Turns out I needed a valley experience to learn how to let my song arise out of the dark places. A good friend of mine gave me a word while I was in this season and this is what he prayed over me:
“Sing your Psalm.”
I felt the Lord not only release me into this, but blessed me into it as well. To do the music thing.
I think what’s funny about what we pray for is that sometimes we don’t truly understand the weight of what we ask for until we finally get it. I didn’t realize that making music was just as uncomfortable as anything else. Sharing your songs, your heart to others. It’s an incredibly vulnerable thing. Then there’s the creative process, which I found to be more enjoyable. Then there’s the business aspect of it. Networking and developing professional relationships. Maintaining professional working relationships. There was a moment in this process where we hit a fork in the road and I almost wasn’t going to release this single at all. But then I was reminded that the Lord had graced me in that season specifically to do the music thing. And I felt like I needed to hold up my end of the bargain, especially for it being something I had inquired of the Lord for years. Why give up now?

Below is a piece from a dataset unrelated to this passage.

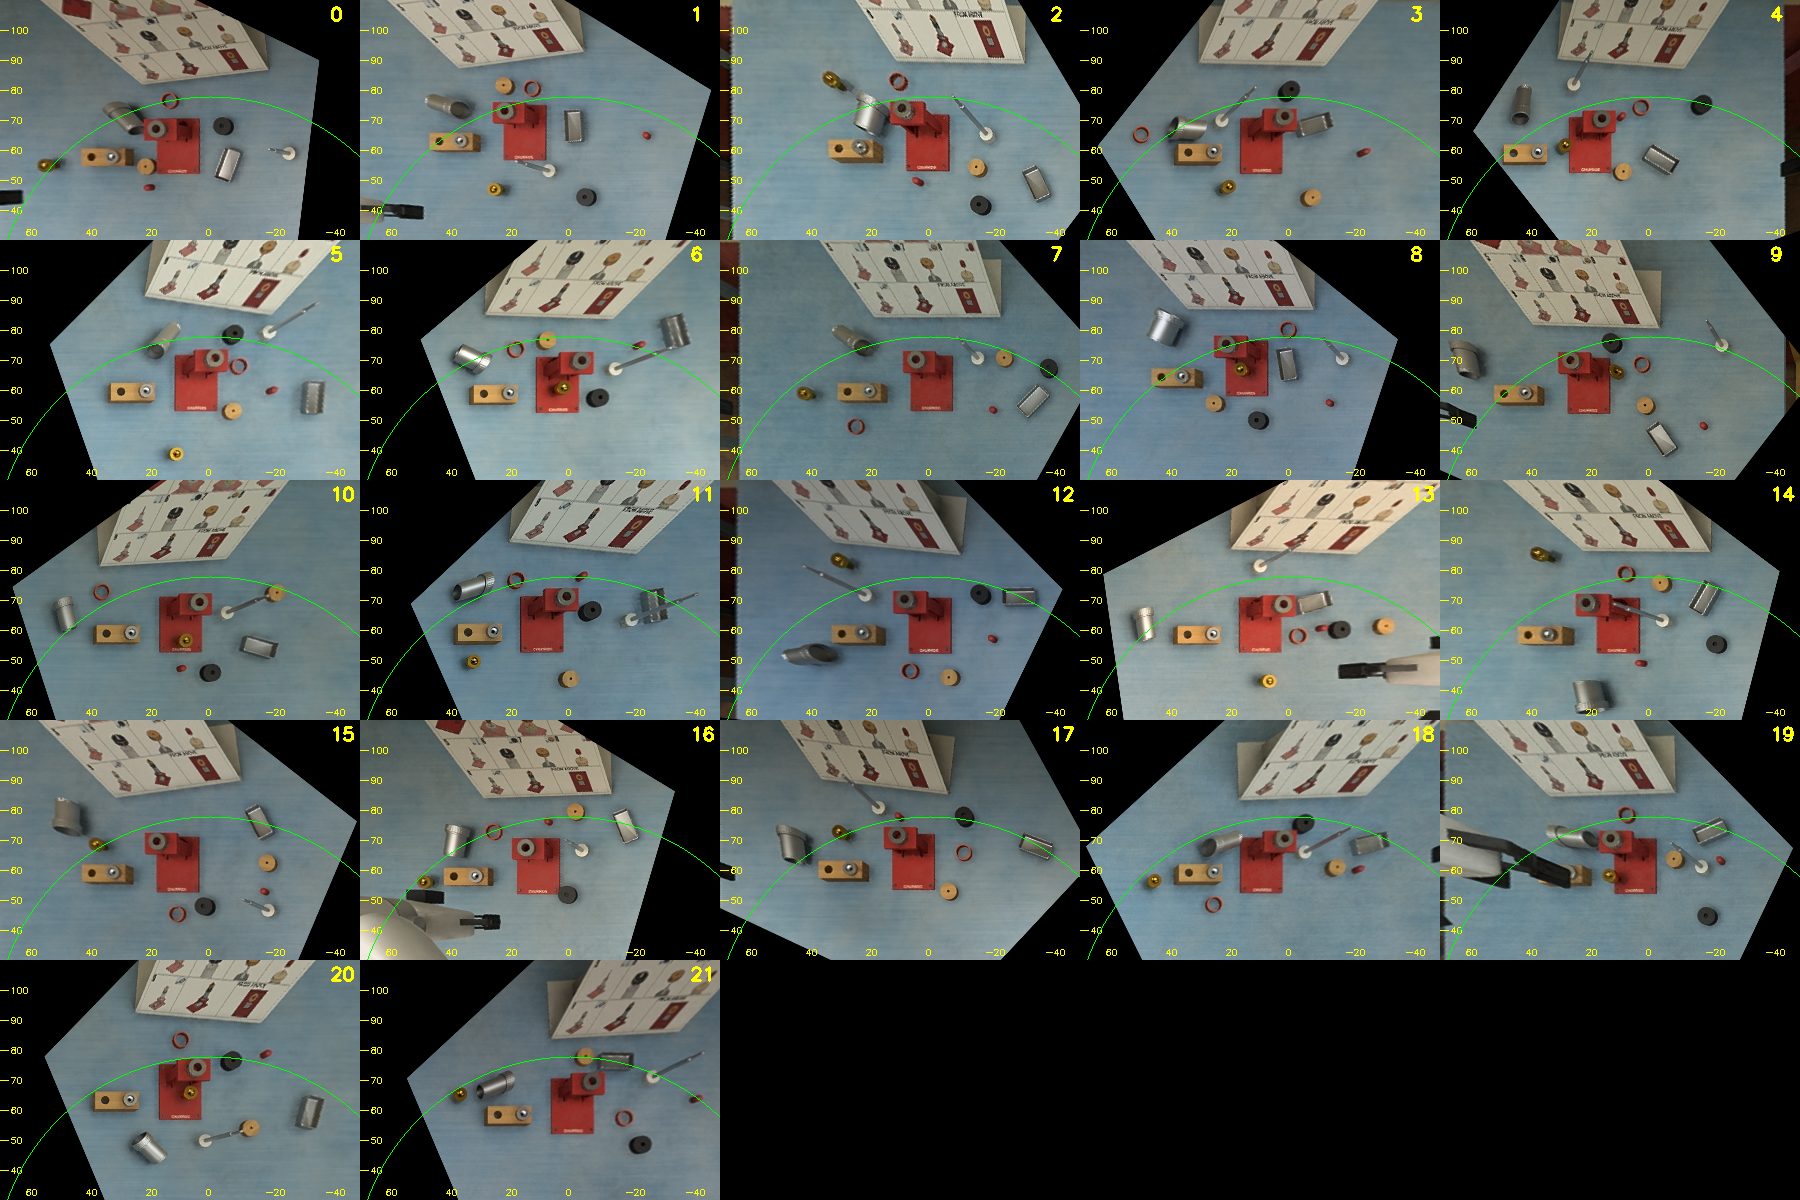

After another friend of mine had reached out offering his services to help finish the song, I finally felt the excitement come back. Like, ‘okay, we’re finally doing this.’ It finally felt real.
This song represents what this last season of life has been for me: a season of walking through the valley of intense trial— with what was happening in our family, and what I was going through personally. This last year was probably one of the worst years of my life. I’d experienced some of the worst panic attacks I’ve ever had. Sometimes on the way to work. Sometimes at work. Sometimes in the middle of a meeting in front of my coworkers. I was burnt out. Horribly. I cried myself to sleep almost every night. How could a job that I loved so dearly be killing me from the inside? I was exhausted. Angry. Frustrated. For the first time in my life, I felt the furthest away from God, not because I didn’t know Him, but because I did and He felt nowhere to be found. I was in a valley that I wasn’t sure I was going to make it out of.
But there’s always a light at the end of the tunnel. And with every night comes morning. I learned how to draw near to the Father because He was all that I had left. I had no other option. And from that place, I learned how to make Him my first choice. Like the song reminds us, even though we walk through the valley, we don’t have to fear because God is guiding every single one of our steps. Wherever we’re at.
I wouldn’t be here if not for my closest friends, family, and mentors encouraging me, supporting me in this new endeavour, and reminding me again and again that I am loved. Life is'n’t easy, nor was it ever meant to be, but I have an even greater hope in Jesus and who He is as a King, a shepherd, as a friend, and most importantly, as a Father. I know that He will never leave me. I have a heart song in the form of this project, and I hope it blesses you the way it’s blessed me.